I try to out run it, to throw off the dreadful weight of guilt in a thousand ways every day. I donate to charity. I pay the fine for my transgressions by punishing myself with an internal barrage of self-criticism. I meditate, I pray, I read, I try to find some refuge from the guilt, I rest in the purity of open awareness. I clean the house, hug the children, give undivided, silent, loving attention to the people I work with, look my husband in the eyes and tell him he is the best man I have ever known. I scurry frantically from one good act to the next all day long in an effort to stamp out the feelings of guilt, as if I were stamping out a fire in the house.

Still, the guilt hunts me, it finds me like predator finds prey.

I'm telling you this because I see this circle of running from guilt  has been the substance of my life as seen from the point of view of the mind.

Guilt is a mind-created fiction and it drives people nuts, me included. "Might is right" says guilt as it uses whatever tactics of coercion it can to manipulate the body towards the idealized behavior.

Guilt is supposed to be the inner police man that prevents wrong acts. Yet maybe it is the fuel that propels acts of destruction.

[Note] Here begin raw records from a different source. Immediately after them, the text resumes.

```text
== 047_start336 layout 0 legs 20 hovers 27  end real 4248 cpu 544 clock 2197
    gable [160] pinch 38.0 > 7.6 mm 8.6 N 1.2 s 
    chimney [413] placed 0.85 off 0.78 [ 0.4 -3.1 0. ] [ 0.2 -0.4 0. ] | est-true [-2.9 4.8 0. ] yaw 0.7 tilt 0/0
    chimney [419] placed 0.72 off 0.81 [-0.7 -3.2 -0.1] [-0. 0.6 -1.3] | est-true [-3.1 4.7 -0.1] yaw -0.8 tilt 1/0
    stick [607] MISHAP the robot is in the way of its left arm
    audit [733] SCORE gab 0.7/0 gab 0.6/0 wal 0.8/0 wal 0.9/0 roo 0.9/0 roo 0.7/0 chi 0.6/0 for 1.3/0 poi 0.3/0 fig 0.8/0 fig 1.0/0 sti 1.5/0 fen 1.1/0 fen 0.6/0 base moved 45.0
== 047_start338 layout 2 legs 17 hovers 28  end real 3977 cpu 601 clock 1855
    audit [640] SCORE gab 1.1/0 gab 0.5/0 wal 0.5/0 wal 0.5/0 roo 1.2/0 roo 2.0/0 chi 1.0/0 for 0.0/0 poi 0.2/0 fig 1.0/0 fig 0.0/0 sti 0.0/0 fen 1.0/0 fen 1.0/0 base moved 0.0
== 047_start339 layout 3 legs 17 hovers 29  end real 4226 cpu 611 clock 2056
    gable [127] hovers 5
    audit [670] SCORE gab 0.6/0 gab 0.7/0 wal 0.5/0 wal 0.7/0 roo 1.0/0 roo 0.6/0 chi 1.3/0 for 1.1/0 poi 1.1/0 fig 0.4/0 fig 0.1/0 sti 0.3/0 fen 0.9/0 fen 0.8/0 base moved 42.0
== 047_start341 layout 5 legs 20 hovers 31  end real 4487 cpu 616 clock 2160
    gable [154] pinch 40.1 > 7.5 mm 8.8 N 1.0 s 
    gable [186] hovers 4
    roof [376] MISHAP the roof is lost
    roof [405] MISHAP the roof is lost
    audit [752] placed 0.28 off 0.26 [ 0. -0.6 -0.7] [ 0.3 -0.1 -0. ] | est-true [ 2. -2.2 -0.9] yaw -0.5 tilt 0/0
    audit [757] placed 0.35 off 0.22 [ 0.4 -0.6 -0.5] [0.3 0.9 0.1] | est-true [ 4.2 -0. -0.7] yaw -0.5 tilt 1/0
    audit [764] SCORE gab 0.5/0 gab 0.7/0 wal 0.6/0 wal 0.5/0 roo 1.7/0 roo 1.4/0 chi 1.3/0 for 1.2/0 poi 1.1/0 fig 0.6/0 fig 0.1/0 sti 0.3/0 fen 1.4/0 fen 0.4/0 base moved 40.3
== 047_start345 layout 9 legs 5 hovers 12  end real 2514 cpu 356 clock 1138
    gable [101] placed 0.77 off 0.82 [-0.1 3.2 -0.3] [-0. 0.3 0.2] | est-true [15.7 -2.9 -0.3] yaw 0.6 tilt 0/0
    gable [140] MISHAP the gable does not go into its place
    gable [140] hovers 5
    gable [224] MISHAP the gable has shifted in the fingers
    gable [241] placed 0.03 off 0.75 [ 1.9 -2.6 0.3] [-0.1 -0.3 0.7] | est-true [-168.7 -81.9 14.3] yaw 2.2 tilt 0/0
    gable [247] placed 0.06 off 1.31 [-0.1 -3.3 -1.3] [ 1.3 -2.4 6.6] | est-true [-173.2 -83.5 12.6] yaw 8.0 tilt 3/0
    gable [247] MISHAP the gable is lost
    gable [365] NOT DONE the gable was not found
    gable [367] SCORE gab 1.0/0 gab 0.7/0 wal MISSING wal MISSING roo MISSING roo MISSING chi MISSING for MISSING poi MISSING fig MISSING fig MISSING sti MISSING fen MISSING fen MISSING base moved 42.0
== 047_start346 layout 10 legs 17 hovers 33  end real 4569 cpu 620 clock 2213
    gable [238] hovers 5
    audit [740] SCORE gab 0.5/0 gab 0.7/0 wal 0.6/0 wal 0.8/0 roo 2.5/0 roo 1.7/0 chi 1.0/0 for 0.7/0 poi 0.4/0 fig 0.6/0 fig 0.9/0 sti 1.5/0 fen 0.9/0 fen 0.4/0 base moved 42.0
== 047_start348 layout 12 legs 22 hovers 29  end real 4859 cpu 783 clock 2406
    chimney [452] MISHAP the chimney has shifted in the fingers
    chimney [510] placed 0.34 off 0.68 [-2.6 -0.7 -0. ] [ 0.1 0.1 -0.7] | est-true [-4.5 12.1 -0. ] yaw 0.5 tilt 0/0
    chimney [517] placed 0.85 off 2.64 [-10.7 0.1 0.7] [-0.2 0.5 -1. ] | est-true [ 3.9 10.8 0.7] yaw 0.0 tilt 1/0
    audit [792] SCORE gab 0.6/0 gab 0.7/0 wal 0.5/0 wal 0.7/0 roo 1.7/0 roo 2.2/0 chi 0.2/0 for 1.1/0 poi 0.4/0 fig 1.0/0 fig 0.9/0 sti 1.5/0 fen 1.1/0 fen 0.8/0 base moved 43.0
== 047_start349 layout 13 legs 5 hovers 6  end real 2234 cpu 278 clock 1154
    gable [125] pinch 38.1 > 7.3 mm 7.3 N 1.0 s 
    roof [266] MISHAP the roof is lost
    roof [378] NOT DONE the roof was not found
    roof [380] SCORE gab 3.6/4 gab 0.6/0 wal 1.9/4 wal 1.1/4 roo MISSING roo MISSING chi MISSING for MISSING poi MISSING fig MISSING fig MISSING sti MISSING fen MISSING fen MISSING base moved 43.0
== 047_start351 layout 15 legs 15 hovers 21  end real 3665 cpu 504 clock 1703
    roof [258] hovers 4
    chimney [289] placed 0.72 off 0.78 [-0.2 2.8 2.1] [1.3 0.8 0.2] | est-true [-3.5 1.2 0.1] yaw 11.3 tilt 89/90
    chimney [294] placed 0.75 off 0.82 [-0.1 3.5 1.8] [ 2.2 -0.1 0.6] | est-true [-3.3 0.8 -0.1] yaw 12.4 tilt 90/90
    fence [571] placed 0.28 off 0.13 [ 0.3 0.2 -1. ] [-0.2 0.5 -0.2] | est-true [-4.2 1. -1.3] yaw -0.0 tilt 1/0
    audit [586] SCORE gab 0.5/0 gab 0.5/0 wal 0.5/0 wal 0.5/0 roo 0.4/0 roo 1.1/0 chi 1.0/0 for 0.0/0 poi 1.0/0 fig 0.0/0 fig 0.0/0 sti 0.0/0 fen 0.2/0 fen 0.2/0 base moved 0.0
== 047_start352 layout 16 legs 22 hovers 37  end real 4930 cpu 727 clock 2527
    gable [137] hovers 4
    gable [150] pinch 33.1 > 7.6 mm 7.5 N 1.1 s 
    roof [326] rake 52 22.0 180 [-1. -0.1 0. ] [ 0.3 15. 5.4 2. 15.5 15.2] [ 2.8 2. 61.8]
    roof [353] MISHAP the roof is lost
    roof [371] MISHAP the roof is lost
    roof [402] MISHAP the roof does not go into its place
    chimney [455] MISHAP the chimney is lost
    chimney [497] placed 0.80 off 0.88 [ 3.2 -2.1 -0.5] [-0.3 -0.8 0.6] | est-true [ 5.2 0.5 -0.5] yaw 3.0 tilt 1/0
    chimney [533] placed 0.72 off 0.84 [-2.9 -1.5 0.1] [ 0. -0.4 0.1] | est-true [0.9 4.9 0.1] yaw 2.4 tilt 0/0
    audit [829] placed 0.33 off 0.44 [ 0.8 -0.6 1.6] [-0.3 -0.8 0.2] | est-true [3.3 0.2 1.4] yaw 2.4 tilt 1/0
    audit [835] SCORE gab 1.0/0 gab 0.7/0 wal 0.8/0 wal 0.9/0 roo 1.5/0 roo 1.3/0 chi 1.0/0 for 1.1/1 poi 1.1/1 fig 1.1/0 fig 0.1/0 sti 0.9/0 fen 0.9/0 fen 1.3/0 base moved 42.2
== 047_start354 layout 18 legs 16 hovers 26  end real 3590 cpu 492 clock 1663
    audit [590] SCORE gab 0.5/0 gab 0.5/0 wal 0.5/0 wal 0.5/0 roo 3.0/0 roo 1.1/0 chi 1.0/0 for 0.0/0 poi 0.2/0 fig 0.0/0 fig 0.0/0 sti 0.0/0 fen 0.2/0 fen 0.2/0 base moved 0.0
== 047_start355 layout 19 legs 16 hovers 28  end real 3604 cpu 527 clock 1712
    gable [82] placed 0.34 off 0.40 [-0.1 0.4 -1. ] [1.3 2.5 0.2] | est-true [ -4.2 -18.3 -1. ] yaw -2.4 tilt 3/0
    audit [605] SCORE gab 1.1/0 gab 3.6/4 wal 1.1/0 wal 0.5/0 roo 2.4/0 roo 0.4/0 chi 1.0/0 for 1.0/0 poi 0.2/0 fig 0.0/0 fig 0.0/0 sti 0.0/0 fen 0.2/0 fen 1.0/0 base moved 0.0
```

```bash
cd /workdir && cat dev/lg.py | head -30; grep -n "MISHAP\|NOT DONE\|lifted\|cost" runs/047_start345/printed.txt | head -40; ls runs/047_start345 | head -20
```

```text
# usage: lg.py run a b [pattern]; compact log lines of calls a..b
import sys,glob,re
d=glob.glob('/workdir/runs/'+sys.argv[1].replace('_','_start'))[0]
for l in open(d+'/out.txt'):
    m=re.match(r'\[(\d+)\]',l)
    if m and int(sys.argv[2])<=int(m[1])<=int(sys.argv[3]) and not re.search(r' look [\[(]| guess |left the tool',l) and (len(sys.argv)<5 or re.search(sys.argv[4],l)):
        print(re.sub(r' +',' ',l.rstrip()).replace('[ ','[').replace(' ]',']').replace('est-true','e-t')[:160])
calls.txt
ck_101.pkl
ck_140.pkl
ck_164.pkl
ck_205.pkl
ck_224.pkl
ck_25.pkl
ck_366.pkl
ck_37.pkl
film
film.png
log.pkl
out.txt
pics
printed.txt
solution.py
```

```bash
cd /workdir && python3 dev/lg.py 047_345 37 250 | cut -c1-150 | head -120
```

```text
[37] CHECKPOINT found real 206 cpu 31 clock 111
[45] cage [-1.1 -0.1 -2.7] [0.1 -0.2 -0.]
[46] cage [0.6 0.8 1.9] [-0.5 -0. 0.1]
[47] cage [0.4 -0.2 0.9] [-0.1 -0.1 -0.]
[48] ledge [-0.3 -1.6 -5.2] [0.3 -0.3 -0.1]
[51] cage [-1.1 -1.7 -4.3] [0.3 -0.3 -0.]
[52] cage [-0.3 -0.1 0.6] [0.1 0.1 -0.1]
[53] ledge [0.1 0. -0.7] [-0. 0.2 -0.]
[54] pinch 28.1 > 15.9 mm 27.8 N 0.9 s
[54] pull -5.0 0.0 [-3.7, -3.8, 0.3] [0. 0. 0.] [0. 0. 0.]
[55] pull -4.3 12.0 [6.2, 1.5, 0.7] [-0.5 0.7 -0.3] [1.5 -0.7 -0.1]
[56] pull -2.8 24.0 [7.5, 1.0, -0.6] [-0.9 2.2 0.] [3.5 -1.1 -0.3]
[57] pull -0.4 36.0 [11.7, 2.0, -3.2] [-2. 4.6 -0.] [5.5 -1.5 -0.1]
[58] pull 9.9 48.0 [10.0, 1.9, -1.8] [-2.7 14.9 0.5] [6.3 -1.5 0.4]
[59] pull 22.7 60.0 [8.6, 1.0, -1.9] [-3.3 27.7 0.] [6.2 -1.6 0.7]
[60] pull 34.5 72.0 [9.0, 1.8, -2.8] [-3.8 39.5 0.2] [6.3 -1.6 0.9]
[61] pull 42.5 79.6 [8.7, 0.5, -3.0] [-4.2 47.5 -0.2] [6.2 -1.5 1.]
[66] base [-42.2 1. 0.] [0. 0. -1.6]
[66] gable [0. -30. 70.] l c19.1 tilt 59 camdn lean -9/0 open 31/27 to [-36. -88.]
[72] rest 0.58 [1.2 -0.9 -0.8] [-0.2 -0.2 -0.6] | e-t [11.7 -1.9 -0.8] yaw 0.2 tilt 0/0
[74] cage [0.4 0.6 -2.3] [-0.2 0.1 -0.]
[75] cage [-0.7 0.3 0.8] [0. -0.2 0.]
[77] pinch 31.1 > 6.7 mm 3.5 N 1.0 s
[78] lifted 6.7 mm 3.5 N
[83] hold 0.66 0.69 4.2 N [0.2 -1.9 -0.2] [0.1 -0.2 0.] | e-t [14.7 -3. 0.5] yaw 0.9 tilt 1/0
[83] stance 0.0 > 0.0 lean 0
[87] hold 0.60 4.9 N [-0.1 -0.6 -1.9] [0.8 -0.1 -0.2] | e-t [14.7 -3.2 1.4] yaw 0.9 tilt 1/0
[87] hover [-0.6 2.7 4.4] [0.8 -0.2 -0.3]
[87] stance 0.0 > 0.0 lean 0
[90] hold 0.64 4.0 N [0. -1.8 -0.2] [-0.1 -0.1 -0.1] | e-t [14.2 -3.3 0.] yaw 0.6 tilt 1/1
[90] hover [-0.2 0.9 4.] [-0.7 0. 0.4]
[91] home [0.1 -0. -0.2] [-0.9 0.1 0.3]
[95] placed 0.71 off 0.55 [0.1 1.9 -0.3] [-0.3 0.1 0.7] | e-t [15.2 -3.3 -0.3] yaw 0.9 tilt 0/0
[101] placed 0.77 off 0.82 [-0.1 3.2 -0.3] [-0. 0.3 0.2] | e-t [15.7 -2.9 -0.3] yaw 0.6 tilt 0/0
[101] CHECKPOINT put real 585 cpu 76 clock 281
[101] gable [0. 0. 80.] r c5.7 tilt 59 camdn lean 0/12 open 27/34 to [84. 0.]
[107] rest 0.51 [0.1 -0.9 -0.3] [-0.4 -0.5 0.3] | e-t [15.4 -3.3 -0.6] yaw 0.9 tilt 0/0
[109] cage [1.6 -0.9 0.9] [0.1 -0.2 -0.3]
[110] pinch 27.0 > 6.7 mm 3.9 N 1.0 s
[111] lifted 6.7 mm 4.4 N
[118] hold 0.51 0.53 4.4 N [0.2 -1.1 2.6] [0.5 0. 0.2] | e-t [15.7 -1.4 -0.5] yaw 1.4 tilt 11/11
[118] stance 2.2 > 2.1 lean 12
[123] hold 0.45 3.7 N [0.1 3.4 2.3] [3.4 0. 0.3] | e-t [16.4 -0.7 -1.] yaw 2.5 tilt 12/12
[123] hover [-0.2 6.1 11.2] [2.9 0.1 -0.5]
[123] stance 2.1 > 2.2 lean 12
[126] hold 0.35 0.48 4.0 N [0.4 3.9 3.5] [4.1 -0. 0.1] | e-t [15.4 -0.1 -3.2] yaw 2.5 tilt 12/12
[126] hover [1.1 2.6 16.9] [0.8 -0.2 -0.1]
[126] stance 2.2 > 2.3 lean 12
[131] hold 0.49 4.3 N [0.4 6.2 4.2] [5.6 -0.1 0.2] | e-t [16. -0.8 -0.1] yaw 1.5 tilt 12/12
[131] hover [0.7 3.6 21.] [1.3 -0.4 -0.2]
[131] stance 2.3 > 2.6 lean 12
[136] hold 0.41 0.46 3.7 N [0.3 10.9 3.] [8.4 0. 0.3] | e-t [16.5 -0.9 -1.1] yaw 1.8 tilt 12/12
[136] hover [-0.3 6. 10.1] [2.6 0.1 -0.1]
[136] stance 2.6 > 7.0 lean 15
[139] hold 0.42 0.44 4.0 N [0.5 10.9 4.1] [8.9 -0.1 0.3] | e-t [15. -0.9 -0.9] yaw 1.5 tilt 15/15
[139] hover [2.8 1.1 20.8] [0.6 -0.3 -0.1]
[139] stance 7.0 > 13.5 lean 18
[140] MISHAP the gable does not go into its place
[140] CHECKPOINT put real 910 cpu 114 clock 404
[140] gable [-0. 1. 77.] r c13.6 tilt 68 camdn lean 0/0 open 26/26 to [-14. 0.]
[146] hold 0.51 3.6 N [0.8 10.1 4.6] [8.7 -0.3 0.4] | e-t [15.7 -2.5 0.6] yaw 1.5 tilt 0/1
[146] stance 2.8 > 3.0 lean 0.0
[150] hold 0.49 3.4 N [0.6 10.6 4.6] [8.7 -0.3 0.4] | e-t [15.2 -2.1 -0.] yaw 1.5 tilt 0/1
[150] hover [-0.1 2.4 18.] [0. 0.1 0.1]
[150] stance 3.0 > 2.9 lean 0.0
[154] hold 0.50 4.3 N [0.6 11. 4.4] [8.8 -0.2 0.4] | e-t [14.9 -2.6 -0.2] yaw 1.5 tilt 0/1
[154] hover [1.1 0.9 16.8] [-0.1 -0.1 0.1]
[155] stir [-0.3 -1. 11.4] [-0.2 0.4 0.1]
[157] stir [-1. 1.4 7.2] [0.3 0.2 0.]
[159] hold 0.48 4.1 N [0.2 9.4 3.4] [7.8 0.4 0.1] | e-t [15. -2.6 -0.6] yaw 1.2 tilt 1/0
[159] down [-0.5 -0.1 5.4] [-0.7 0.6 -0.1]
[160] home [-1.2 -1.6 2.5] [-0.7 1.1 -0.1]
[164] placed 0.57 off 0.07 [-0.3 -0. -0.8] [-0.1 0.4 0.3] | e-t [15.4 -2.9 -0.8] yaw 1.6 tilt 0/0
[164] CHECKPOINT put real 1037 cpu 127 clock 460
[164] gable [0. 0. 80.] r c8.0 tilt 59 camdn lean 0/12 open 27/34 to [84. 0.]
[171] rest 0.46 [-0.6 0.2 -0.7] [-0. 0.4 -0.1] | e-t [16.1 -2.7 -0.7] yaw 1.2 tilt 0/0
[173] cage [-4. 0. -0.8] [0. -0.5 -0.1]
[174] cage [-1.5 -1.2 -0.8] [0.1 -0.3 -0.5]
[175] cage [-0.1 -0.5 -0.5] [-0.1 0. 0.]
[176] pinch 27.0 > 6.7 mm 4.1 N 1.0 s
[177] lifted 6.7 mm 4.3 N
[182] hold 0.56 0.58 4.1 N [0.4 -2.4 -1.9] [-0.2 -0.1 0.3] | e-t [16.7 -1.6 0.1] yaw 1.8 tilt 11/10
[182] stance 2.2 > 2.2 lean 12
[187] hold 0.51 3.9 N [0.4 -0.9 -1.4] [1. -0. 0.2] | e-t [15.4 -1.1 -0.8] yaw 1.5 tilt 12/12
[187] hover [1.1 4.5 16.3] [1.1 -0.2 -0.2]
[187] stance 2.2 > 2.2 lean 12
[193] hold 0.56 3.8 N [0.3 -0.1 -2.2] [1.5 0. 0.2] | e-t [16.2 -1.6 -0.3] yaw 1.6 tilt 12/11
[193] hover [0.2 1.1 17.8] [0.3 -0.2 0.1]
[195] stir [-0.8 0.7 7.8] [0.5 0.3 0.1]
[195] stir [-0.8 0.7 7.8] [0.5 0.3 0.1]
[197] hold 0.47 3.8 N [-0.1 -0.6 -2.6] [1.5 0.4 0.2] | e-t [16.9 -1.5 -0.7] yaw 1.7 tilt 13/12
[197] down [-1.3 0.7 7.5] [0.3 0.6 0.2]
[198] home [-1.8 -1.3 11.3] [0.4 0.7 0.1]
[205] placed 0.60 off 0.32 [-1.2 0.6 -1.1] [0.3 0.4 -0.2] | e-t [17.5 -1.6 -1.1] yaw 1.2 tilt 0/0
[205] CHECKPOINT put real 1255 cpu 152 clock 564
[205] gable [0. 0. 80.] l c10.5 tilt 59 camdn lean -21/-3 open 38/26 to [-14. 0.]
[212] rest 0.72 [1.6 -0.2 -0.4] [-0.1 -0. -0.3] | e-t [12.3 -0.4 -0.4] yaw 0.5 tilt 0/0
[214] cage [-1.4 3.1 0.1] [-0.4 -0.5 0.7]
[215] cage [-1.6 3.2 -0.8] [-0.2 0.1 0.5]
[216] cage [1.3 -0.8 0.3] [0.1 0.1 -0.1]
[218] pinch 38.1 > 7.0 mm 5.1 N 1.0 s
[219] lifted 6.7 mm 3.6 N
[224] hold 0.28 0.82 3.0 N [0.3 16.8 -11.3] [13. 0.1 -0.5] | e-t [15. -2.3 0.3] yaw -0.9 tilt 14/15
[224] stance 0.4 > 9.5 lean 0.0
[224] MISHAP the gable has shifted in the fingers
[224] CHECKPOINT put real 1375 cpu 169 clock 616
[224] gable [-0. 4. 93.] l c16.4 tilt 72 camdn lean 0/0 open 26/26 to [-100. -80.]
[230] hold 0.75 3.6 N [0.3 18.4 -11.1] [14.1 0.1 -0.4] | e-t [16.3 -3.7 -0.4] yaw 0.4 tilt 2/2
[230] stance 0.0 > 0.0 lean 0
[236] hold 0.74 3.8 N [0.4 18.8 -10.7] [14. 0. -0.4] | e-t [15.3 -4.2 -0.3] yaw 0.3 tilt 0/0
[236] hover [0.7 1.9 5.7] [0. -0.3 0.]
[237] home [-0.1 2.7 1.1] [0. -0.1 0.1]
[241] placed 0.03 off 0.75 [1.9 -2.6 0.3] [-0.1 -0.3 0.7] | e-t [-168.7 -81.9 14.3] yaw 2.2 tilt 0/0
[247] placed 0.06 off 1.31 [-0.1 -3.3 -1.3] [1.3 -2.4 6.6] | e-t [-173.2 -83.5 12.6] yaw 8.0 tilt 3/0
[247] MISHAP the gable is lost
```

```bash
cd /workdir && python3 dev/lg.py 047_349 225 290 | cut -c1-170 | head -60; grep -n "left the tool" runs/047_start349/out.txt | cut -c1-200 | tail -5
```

I've been running from guilt all my life and now I am looking at it directly. In this looking it disappears.


~

Monday, July 5, 2010

Feeling feelings




Both personally and in my work in mental health, I have come to see that the value of feeling our feelings (rather than avoiding or indulging them) cannot be overstated. The "emotion phobic" tendency that seems to be inbuilt in us drives all kinds of addiction, over-consumption, violence, etc. Therefore I love this video (which applies equally to men and women) that invites us to experience our feelings nonverbally. Thinking about feelings is the opposite of feeling them; thinking is a defense and barrier against unpleasant feelings, it is a distancing mechanism which walls us off from our own life energy. When we block out the "bad" stuff (unpleasant feelings), the "good" stuff is equally blocked out. A kinked hose blocks the flow of any fluid equally.

The body and psyche are overstuffed suitcases full of repressed emotional material. I feel this is true to some extent for every human being. How do we "unpack" the suitcase of stuffed feelings? We don't. It unpacks itself. Whatever feelings are present in this moment are all that need to be met. We don't have to worry about whatever accumulation of grief and fear is lodged in the tissues, it will surface of its own accord at exactly the right time and pace. This makes it simple: we need only meet what is here now with openness and silence. I find that the "taste" of even unpleasant feelings can be surprisingly enjoyable when they are experienced on an energetic level without labels or judgments.

Flooding feelings with the energy of consciousness is inherently beneficial.

This is very different than ruminating over feelings or trying to work out a bad mood with the thinking process- this usually backfires and embeds the feelings somewhere in the "suitcase" of body and psyche.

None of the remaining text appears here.